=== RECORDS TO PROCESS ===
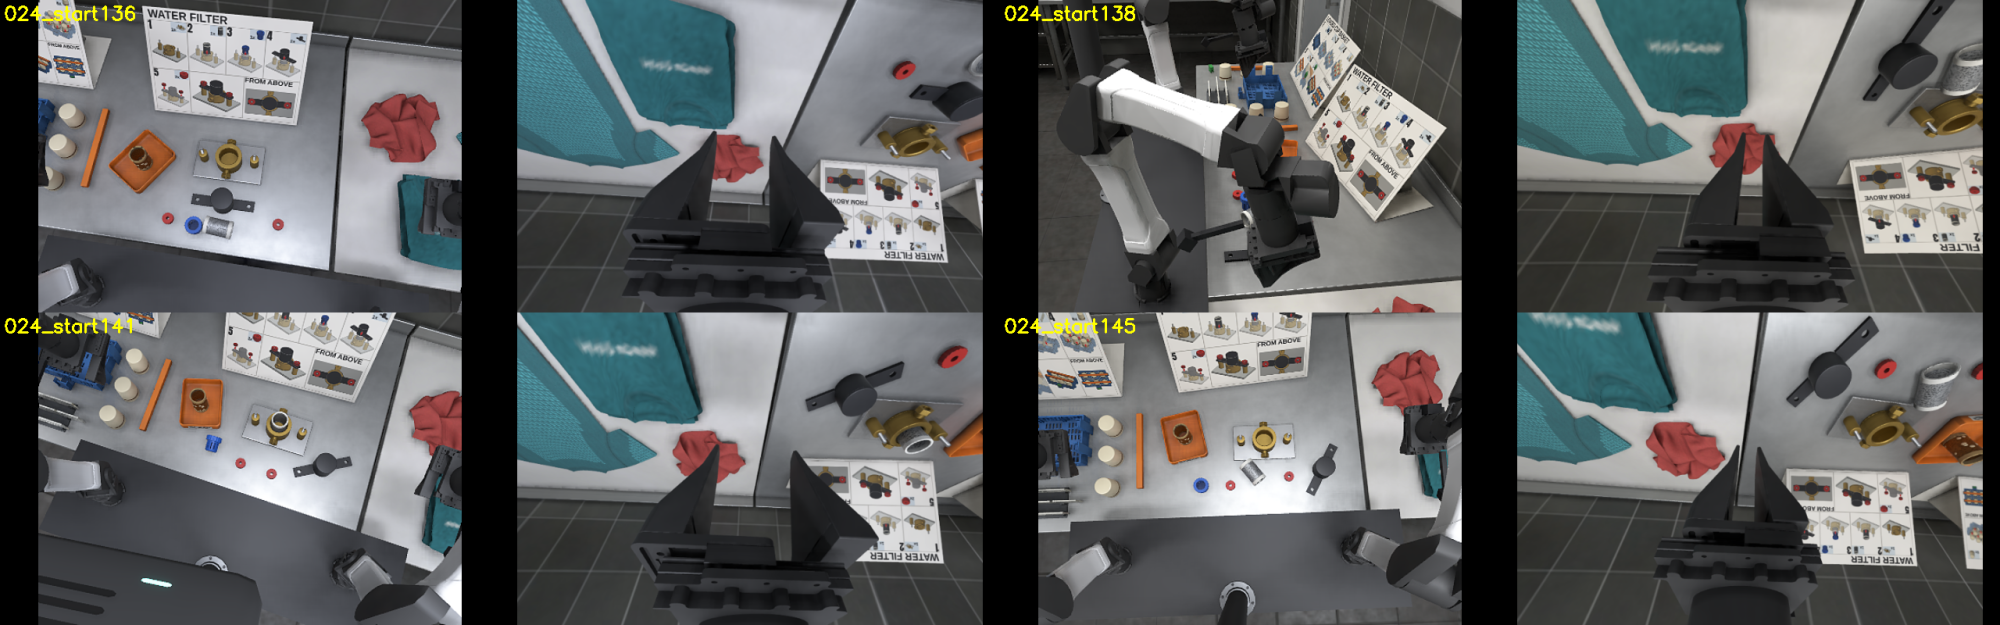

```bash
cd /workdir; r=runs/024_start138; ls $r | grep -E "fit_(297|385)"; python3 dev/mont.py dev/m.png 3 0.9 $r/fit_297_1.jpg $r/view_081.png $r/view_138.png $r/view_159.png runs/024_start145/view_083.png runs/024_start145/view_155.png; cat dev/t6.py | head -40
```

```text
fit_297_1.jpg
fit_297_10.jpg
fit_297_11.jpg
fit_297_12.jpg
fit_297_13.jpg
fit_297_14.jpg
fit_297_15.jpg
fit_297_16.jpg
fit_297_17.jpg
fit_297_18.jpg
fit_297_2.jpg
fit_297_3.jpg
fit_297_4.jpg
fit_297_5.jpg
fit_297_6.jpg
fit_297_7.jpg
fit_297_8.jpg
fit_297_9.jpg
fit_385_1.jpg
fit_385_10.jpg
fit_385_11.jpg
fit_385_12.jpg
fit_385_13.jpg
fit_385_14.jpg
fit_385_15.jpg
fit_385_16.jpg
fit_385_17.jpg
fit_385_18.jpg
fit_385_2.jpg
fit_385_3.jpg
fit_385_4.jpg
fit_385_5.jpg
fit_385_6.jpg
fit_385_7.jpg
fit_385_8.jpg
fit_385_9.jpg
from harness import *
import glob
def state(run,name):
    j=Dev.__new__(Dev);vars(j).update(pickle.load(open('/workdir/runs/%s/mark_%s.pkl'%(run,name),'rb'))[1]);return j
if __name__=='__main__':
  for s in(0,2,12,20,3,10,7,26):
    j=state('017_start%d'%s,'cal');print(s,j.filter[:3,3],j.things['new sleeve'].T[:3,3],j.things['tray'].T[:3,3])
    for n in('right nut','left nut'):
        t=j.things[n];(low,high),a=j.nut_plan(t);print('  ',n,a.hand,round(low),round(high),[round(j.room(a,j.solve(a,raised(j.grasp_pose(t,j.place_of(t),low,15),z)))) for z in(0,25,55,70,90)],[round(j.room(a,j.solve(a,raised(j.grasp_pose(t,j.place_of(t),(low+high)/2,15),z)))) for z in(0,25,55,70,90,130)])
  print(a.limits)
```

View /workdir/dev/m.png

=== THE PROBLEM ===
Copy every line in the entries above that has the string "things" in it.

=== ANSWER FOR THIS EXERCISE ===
    j=state('017_start%d'%s,'cal');print(s,j.filter[:3,3],j.things['new sleeve'].T[:3,3],j.things['tray'].T[:3,3])
        t=j.things[n];(low,high),a=j.nut_plan(t);print('  ',n,a.hand,round(low),round(high),[round(j.room(a,j.solve(a,raised(j.grasp_pose(t,j.place_of(t),low,15),z)))) for z in(0,25,55,70,90)],[round(j.room(a,j.solve(a,raised(j.grasp_pose(t,j.place_of(t),(low+high)/2,15),z)))) for z in(0,25,55,70,90,130)])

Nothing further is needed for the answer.